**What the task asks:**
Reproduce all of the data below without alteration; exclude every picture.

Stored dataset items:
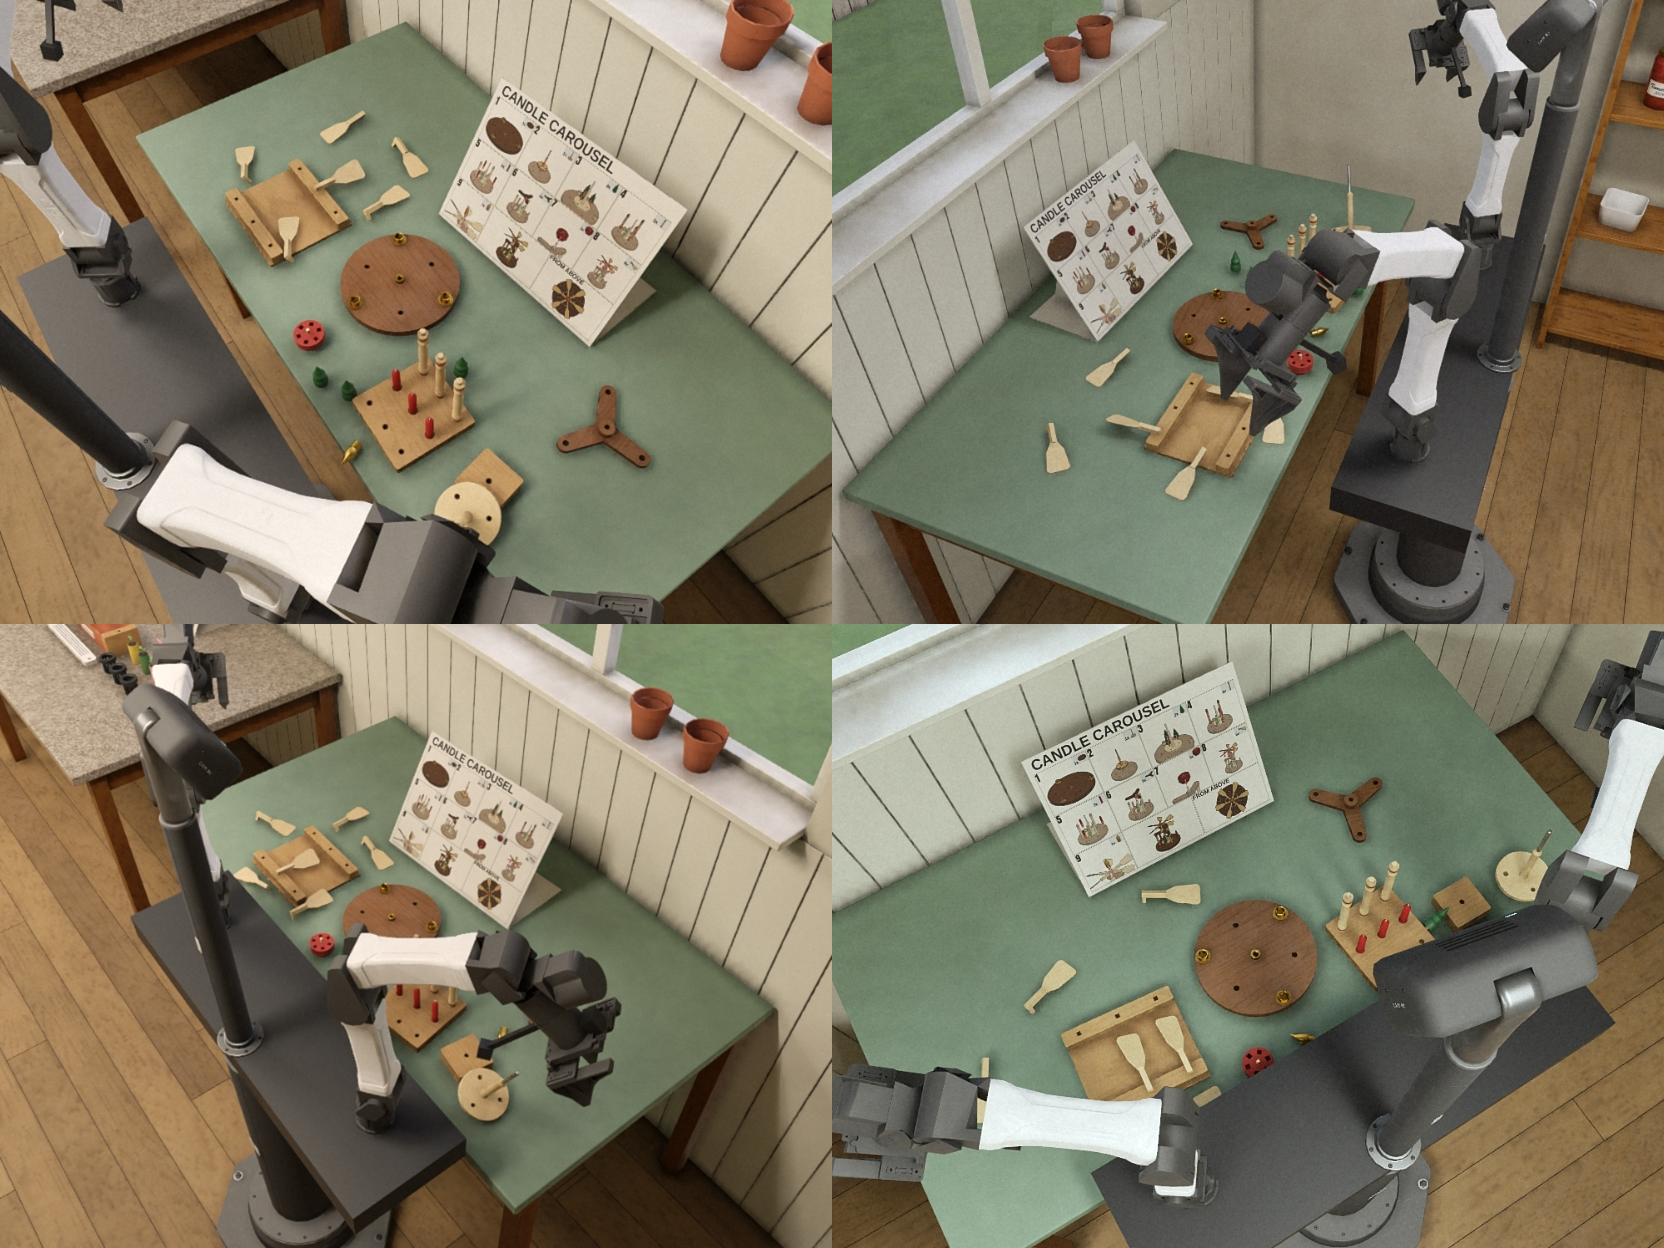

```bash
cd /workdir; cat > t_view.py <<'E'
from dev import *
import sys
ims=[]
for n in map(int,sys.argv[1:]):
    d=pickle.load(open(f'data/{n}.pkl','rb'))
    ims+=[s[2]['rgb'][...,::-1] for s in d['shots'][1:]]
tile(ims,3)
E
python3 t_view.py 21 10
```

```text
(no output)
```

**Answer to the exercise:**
```bash
cd /workdir; cat > t_view.py <<'E'
from dev import *
import sys
ims=[]
for n in map(int,sys.argv[1:]):
    d=pickle.load(open(f'data/{n}.pkl','rb'))
    ims+=[s[2]['rgb'][...,::-1] for s in d['shots'][1:]]
tile(ims,3)
E
python3 t_view.py 21 10
```

```text
(no output)
```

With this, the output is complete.